Archive for January, 2010

9
Jan

to Summit or not to Summit

   Posted by: cristina_crow    in technical

I say definitely to Summit. A very peculiar device, that amazed me instantly.

It is one of the products of Extreme Networks, don’t know how big of a company, but I got to love their solution. Even one of the smallest and lowest performance solution they have (Summit48si)  distinguished by its loads of features, performance, ease of configuration and, above all, STABILITY, something I haven’t found at the mighty Cisco solution that everybody loves.

A while back I needed to do something very specific: I wanted to separate traffic coming from two networks on trunks. My device should have reunited all this traffic and forward it to a different machine that would NAT it forward on to my servers. Each done by any device easily. But – what I wanted more was at the authentication level. I wanted to do 802.1x authentication on trunks and forward the authenticated traffic to a secondary device that would do EAPoverUDP for some of the traffic and WebAuth for the rest of the traffic, all based on the ACLs configured on a separate Radius (ACS) server. Now, I won’t get into details about the EoU, WebAuth, nor ACS configuration, but rather describe what I have managed to do with Summit.
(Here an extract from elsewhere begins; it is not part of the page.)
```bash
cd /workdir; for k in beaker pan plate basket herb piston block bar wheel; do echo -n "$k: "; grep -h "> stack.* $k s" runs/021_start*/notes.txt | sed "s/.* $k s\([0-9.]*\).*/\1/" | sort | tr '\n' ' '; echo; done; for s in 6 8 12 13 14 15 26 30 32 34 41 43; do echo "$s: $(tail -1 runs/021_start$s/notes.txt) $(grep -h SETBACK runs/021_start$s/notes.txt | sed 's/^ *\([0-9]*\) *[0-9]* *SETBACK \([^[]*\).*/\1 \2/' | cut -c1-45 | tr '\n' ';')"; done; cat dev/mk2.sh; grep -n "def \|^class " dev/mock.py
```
First of all, unlike other devices, this one allows the premises of my topology: it lets me configure 802.1x on a trunk port – which I wasn’t able to obtain from Cisco after long hours of pain and swearing. So, traffic is coming from my supplicants, on 3 ports of this Summit device, let’s say 1,2 and 3. Ports 1 and 2 carry only 802.1x authenticated traffic, while port 3 is a combination of 802.1x, EoU and WebAuth. So, I have defined 4 vlans: 1,2,3 and 4. As part of my traffic is only authenticated with 802.1x, I left the first 2 ports authenticated in 802.1x on vlan 1, and assigned the next port (3) on all of the other 3 vlans: 2,3 and 4. This is this the access portion of the topology.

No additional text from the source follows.